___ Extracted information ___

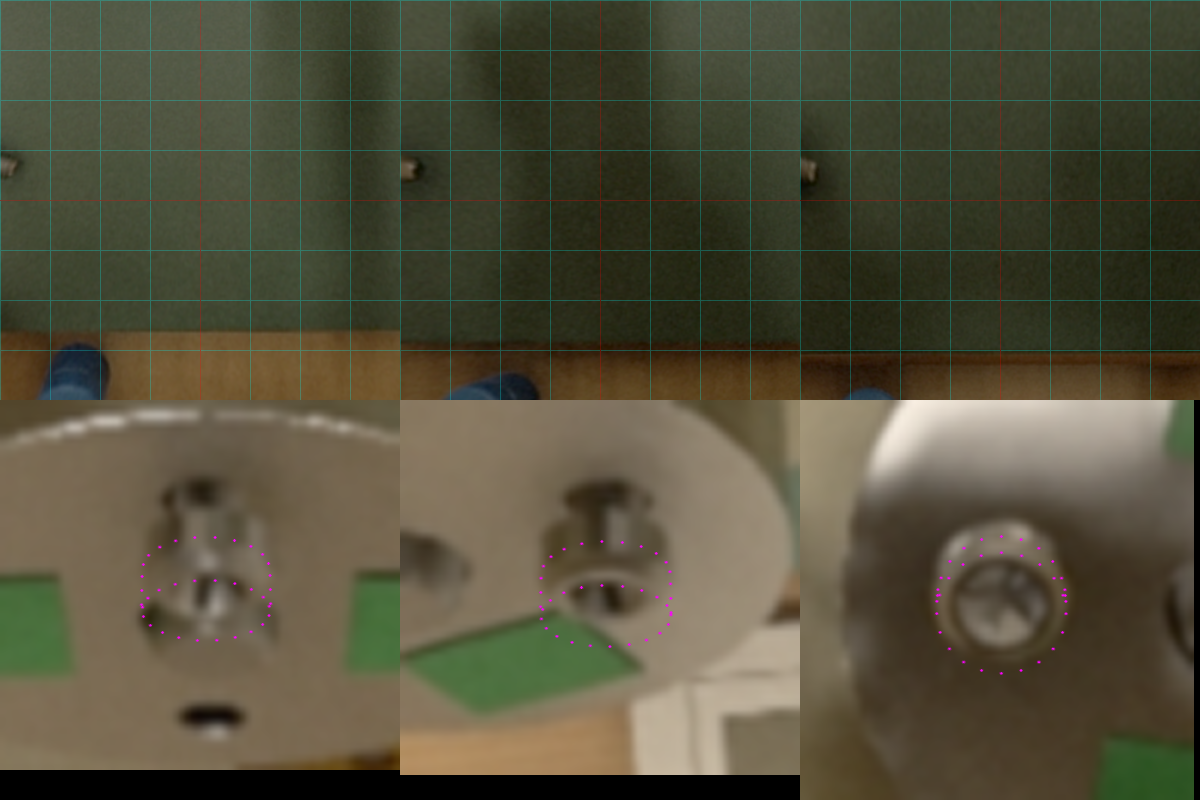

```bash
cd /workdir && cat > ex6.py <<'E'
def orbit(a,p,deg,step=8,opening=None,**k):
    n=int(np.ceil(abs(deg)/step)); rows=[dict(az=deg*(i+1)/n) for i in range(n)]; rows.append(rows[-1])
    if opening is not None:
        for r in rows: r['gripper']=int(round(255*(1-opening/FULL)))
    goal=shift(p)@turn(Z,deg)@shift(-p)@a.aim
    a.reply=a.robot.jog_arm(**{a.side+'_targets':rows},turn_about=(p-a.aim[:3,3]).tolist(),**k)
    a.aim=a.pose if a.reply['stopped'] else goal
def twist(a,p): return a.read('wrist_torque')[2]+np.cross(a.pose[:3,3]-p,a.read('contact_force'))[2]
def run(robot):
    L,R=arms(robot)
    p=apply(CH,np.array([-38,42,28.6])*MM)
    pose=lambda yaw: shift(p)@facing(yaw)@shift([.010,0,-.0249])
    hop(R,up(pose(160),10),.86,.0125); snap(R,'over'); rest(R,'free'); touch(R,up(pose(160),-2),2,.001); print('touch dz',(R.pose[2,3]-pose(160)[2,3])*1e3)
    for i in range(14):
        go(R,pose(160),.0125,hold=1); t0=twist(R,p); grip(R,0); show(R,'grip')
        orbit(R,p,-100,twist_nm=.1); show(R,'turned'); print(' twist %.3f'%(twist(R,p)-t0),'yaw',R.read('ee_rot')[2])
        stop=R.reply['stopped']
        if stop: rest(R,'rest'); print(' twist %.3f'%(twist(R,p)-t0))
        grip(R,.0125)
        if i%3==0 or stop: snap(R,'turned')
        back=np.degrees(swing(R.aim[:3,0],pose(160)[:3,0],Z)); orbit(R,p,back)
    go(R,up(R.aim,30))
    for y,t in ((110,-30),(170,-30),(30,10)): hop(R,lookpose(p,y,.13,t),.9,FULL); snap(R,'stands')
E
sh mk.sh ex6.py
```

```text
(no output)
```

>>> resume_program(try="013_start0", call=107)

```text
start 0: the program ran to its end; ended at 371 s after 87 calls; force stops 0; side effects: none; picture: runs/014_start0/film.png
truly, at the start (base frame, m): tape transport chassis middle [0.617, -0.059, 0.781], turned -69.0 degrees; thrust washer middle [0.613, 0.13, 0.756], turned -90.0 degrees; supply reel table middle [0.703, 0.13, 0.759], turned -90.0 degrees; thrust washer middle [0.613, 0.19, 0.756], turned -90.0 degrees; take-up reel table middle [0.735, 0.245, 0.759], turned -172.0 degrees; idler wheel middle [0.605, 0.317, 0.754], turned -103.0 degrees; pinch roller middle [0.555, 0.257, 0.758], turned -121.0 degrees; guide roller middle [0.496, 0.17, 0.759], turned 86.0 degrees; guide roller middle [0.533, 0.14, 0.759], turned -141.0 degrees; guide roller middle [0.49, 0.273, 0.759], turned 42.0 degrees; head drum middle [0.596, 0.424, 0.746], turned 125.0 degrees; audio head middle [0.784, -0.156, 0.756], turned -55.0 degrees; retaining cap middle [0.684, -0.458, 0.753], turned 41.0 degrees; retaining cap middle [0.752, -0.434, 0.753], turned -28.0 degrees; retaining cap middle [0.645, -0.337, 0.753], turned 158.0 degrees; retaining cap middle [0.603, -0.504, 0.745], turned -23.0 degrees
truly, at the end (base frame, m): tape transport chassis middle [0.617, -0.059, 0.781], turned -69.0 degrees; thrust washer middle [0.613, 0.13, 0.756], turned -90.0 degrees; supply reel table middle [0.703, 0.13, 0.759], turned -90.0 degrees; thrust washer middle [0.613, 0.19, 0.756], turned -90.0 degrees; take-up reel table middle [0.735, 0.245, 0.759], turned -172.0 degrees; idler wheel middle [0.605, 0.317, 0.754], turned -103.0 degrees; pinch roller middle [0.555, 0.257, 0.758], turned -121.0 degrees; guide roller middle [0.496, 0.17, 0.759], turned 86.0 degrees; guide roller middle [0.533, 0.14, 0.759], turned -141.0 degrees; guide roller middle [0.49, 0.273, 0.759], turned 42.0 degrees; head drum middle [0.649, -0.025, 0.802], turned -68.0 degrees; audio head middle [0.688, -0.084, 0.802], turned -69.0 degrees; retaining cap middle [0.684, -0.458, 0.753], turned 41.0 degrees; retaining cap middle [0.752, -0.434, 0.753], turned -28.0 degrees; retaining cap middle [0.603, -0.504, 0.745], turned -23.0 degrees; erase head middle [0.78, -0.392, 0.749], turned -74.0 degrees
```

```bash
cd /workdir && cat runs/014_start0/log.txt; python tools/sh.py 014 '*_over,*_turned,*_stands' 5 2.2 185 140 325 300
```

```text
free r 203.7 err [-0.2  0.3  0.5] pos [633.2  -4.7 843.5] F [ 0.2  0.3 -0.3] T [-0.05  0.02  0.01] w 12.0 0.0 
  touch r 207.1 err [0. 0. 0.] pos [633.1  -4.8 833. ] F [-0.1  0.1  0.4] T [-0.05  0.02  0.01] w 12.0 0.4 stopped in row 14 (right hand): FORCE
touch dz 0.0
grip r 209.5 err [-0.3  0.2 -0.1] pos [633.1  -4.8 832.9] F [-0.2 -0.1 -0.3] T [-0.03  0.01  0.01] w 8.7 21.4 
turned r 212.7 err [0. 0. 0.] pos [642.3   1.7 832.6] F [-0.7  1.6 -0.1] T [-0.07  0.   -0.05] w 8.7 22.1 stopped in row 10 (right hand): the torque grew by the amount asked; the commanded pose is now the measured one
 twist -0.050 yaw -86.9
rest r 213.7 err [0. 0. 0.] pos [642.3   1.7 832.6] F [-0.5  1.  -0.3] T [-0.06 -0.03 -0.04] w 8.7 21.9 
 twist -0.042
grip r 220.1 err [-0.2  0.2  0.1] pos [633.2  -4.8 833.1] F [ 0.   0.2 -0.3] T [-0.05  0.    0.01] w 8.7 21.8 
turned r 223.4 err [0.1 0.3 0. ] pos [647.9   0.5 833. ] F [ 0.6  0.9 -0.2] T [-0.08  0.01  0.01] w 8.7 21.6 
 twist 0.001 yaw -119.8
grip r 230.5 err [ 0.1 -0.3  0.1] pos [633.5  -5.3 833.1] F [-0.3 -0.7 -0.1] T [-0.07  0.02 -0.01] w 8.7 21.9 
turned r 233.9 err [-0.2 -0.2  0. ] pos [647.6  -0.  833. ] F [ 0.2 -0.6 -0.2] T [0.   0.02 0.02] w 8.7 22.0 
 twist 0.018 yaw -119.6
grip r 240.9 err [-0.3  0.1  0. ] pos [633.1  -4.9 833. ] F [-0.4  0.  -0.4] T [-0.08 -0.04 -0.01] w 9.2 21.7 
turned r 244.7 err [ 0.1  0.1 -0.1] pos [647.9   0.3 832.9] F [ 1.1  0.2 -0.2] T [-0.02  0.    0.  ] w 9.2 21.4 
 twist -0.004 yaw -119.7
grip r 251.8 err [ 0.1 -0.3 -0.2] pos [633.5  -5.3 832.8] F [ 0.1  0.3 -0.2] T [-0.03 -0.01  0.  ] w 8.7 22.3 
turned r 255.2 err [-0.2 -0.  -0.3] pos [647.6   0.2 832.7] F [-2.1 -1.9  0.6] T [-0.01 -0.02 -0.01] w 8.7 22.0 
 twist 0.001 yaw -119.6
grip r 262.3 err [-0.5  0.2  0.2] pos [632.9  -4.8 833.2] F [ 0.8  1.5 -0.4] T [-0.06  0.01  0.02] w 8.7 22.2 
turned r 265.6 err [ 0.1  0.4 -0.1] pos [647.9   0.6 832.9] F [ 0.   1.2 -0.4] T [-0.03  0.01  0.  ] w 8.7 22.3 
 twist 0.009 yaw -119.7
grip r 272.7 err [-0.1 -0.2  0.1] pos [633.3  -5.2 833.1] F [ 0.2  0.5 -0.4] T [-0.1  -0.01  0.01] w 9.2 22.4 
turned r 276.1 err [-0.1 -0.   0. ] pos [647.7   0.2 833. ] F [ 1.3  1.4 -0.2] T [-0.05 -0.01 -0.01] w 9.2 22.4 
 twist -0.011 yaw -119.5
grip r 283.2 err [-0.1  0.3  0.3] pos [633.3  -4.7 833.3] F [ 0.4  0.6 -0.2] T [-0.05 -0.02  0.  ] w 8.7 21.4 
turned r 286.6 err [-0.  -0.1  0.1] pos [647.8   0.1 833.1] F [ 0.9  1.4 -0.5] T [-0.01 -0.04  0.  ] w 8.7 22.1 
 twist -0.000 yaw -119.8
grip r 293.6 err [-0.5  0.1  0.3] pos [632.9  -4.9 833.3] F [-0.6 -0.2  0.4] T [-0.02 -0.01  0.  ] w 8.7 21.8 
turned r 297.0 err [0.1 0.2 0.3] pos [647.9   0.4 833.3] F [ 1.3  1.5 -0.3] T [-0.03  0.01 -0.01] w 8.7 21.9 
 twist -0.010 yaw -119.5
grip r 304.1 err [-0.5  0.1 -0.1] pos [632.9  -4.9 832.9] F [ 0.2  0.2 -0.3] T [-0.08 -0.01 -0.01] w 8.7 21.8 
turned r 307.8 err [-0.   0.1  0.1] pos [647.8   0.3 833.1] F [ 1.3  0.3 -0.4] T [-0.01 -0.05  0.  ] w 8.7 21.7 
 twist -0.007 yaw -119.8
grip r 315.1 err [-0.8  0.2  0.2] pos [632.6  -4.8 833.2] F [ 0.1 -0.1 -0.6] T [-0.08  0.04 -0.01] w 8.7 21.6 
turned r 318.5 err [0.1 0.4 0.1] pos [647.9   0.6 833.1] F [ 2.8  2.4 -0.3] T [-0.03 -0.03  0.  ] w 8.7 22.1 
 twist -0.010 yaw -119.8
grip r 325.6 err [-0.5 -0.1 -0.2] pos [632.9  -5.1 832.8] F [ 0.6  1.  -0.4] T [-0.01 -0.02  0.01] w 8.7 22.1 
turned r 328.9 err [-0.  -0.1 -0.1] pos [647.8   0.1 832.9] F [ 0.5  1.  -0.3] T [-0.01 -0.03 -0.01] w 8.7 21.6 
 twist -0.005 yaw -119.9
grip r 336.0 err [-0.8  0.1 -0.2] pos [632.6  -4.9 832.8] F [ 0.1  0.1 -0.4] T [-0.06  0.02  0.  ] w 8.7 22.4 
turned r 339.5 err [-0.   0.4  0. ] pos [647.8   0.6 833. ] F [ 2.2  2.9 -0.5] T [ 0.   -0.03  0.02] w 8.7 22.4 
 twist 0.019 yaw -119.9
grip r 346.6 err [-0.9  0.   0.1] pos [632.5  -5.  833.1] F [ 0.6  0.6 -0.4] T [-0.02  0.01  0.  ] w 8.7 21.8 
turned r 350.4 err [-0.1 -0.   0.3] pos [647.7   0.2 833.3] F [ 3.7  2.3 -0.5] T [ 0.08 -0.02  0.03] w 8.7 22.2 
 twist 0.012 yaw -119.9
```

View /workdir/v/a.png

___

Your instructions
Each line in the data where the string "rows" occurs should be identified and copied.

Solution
    n=int(np.ceil(abs(deg)/step)); rows=[dict(az=deg*(i+1)/n) for i in range(n)]; rows.append(rows[-1])
        for r in rows: r['gripper']=int(round(255*(1-opening/FULL)))
    a.reply=a.robot.jog_arm(**{a.side+'_targets':rows},turn_about=(p-a.aim[:3,3]).tolist(),**k)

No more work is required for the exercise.